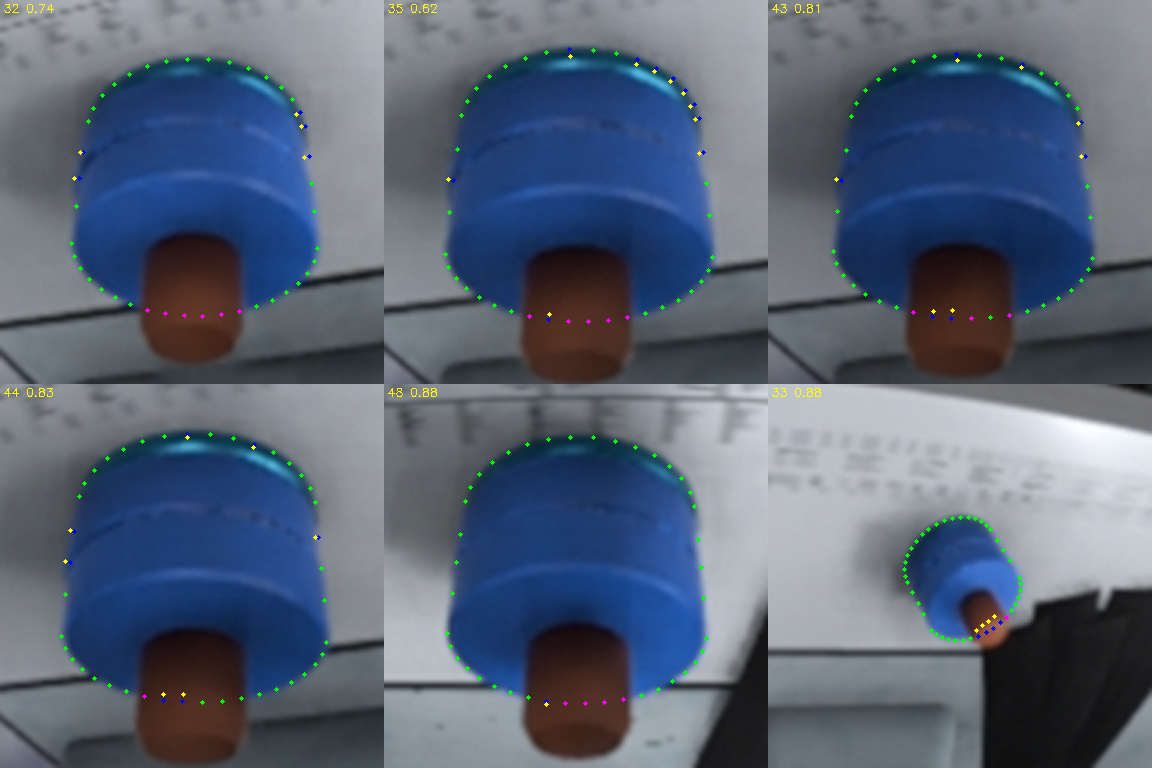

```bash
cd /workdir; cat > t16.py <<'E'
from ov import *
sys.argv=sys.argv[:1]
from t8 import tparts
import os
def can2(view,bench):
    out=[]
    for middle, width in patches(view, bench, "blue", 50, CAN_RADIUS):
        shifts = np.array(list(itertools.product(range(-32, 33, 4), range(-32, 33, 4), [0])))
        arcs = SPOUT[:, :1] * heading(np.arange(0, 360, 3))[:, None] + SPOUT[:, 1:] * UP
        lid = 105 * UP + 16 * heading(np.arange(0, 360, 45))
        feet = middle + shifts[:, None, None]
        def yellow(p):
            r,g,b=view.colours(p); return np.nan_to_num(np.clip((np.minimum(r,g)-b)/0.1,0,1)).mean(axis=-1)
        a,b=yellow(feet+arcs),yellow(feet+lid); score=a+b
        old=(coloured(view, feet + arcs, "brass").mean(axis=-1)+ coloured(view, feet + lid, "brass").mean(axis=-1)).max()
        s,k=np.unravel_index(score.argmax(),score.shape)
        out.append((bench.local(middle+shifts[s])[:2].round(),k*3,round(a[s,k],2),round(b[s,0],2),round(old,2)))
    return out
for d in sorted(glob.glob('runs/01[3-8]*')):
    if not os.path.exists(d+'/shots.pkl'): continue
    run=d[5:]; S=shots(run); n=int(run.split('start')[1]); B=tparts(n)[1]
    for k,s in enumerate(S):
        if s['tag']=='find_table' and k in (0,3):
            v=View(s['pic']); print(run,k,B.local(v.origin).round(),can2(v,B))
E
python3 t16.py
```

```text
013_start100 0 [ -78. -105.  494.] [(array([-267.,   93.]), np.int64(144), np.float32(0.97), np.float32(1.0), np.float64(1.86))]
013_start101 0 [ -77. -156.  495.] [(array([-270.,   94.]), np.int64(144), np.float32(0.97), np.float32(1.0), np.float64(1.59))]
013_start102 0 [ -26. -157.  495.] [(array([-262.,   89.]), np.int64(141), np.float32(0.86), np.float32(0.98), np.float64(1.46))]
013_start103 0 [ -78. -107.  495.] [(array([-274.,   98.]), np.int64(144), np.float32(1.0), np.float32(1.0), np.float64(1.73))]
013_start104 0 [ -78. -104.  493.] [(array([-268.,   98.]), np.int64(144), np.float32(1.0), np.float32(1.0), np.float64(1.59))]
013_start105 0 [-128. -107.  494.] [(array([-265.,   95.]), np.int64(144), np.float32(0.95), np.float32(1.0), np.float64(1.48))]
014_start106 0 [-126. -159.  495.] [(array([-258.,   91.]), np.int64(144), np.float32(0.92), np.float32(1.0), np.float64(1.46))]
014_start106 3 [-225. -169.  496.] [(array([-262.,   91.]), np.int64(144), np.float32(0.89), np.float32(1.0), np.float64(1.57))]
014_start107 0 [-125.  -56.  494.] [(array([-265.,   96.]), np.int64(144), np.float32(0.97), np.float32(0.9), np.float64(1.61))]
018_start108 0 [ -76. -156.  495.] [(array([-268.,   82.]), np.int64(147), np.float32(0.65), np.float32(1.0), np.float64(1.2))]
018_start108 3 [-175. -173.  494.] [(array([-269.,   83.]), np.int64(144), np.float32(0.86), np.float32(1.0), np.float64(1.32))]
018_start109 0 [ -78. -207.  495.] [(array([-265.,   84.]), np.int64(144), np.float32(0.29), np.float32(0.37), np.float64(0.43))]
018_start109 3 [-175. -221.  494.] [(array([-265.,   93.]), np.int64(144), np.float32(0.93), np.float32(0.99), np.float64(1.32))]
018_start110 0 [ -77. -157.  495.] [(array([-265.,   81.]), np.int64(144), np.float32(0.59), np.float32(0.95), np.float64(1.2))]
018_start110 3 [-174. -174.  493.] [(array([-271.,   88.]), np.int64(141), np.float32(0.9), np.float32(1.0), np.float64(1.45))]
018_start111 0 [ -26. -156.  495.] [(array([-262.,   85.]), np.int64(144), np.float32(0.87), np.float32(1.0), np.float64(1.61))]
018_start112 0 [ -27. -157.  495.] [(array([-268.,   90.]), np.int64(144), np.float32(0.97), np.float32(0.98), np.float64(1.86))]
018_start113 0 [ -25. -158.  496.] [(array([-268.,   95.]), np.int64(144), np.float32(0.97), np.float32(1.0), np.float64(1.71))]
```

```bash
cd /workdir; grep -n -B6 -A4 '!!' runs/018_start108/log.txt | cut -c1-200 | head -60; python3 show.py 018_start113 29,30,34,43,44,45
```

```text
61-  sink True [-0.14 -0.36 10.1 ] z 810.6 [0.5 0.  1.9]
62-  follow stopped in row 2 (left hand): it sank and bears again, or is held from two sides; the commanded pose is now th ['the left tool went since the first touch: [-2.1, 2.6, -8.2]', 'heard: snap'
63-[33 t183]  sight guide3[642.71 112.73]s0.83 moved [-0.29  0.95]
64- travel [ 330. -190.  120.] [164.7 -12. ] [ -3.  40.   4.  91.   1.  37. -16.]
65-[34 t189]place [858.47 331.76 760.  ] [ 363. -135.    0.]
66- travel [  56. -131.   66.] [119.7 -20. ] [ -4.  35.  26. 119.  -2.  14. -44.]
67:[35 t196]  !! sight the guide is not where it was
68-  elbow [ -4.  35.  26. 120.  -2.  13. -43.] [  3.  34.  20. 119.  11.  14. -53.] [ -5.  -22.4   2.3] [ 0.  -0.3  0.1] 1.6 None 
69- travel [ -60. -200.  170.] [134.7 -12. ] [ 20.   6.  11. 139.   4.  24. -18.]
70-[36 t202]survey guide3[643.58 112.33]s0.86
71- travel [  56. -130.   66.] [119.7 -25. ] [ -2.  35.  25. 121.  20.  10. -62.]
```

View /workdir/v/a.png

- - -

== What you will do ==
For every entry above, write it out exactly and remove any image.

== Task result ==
```bash
cd /workdir; cat > t16.py <<'E'
from ov import *
sys.argv=sys.argv[:1]
from t8 import tparts
import os
def can2(view,bench):
    out=[]
    for middle, width in patches(view, bench, "blue", 50, CAN_RADIUS):
        shifts = np.array(list(itertools.product(range(-32, 33, 4), range(-32, 33, 4), [0])))
        arcs = SPOUT[:, :1] * heading(np.arange(0, 360, 3))[:, None] + SPOUT[:, 1:] * UP
        lid = 105 * UP + 16 * heading(np.arange(0, 360, 45))
        feet = middle + shifts[:, None, None]
        def yellow(p):
            r,g,b=view.colours(p); return np.nan_to_num(np.clip((np.minimum(r,g)-b)/0.1,0,1)).mean(axis=-1)
        a,b=yellow(feet+arcs),yellow(feet+lid); score=a+b
        old=(coloured(view, feet + arcs, "brass").mean(axis=-1)+ coloured(view, feet + lid, "brass").mean(axis=-1)).max()
        s,k=np.unravel_index(score.argmax(),score.shape)
        out.append((bench.local(middle+shifts[s])[:2].round(),k*3,round(a[s,k],2),round(b[s,0],2),round(old,2)))
    return out
for d in sorted(glob.glob('runs/01[3-8]*')):
    if not os.path.exists(d+'/shots.pkl'): continue
    run=d[5:]; S=shots(run); n=int(run.split('start')[1]); B=tparts(n)[1]
    for k,s in enumerate(S):
        if s['tag']=='find_table' and k in (0,3):
            v=View(s['pic']); print(run,k,B.local(v.origin).round(),can2(v,B))
E
python3 t16.py
```

```text
013_start100 0 [ -78. -105.  494.] [(array([-267.,   93.]), np.int64(144), np.float32(0.97), np.float32(1.0), np.float64(1.86))]
013_start101 0 [ -77. -156.  495.] [(array([-270.,   94.]), np.int64(144), np.float32(0.97), np.float32(1.0), np.float64(1.59))]
013_start102 0 [ -26. -157.  495.] [(array([-262.,   89.]), np.int64(141), np.float32(0.86), np.float32(0.98), np.float64(1.46))]
013_start103 0 [ -78. -107.  495.] [(array([-274.,   98.]), np.int64(144), np.float32(1.0), np.float32(1.0), np.float64(1.73))]
013_start104 0 [ -78. -104.  493.] [(array([-268.,   98.]), np.int64(144), np.float32(1.0), np.float32(1.0), np.float64(1.59))]
013_start105 0 [-128. -107.  494.] [(array([-265.,   95.]), np.int64(144), np.float32(0.95), np.float32(1.0), np.float64(1.48))]
014_start106 0 [-126. -159.  495.] [(array([-258.,   91.]), np.int64(144), np.float32(0.92), np.float32(1.0), np.float64(1.46))]
014_start106 3 [-225. -169.  496.] [(array([-262.,   91.]), np.int64(144), np.float32(0.89), np.float32(1.0), np.float64(1.57))]
014_start107 0 [-125.  -56.  494.] [(array([-265.,   96.]), np.int64(144), np.float32(0.97), np.float32(0.9), np.float64(1.61))]
018_start108 0 [ -76. -156.  495.] [(array([-268.,   82.]), np.int64(147), np.float32(0.65), np.float32(1.0), np.float64(1.2))]
018_start108 3 [-175. -173.  494.] [(array([-269.,   83.]), np.int64(144), np.float32(0.86), np.float32(1.0), np.float64(1.32))]
018_start109 0 [ -78. -207.  495.] [(array([-265.,   84.]), np.int64(144), np.float32(0.29), np.float32(0.37), np.float64(0.43))]
018_start109 3 [-175. -221.  494.] [(array([-265.,   93.]), np.int64(144), np.float32(0.93), np.float32(0.99), np.float64(1.32))]
018_start110 0 [ -77. -157.  495.] [(array([-265.,   81.]), np.int64(144), np.float32(0.59), np.float32(0.95), np.float64(1.2))]
018_start110 3 [-174. -174.  493.] [(array([-271.,   88.]), np.int64(141), np.float32(0.9), np.float32(1.0), np.float64(1.45))]
018_start111 0 [ -26. -156.  495.] [(array([-262.,   85.]), np.int64(144), np.float32(0.87), np.float32(1.0), np.float64(1.61))]
018_start112 0 [ -27. -157.  495.] [(array([-268.,   90.]), np.int64(144), np.float32(0.97), np.float32(0.98), np.float64(1.86))]
018_start113 0 [ -25. -158.  496.] [(array([-268.,   95.]), np.int64(144), np.float32(0.97), np.float32(1.0), np.float64(1.71))]
```

```bash
cd /workdir; grep -n -B6 -A4 '!!' runs/018_start108/log.txt | cut -c1-200 | head -60; python3 show.py 018_start113 29,30,34,43,44,45
```

```text
61-  sink True [-0.14 -0.36 10.1 ] z 810.6 [0.5 0.  1.9]
62-  follow stopped in row 2 (left hand): it sank and bears again, or is held from two sides; the commanded pose is now th ['the left tool went since the first touch: [-2.1, 2.6, -8.2]', 'heard: snap'
63-[33 t183]  sight guide3[642.71 112.73]s0.83 moved [-0.29  0.95]
64- travel [ 330. -190.  120.] [164.7 -12. ] [ -3.  40.   4.  91.   1.  37. -16.]
65-[34 t189]place [858.47 331.76 760.  ] [ 363. -135.    0.]
66- travel [  56. -131.   66.] [119.7 -20. ] [ -4.  35.  26. 119.  -2.  14. -44.]
67:[35 t196]  !! sight the guide is not where it was
68-  elbow [ -4.  35.  26. 120.  -2.  13. -43.] [  3.  34.  20. 119.  11.  14. -53.] [ -5.  -22.4   2.3] [ 0.  -0.3  0.1] 1.6 None 
69- travel [ -60. -200.  170.] [134.7 -12. ] [ 20.   6.  11. 139.   4.  24. -18.]
70-[36 t202]survey guide3[643.58 112.33]s0.86
71- travel [  56. -130.   66.] [119.7 -25. ] [ -2.  35.  25. 121.  20.  10. -62.]
```

View /workdir/v/a.png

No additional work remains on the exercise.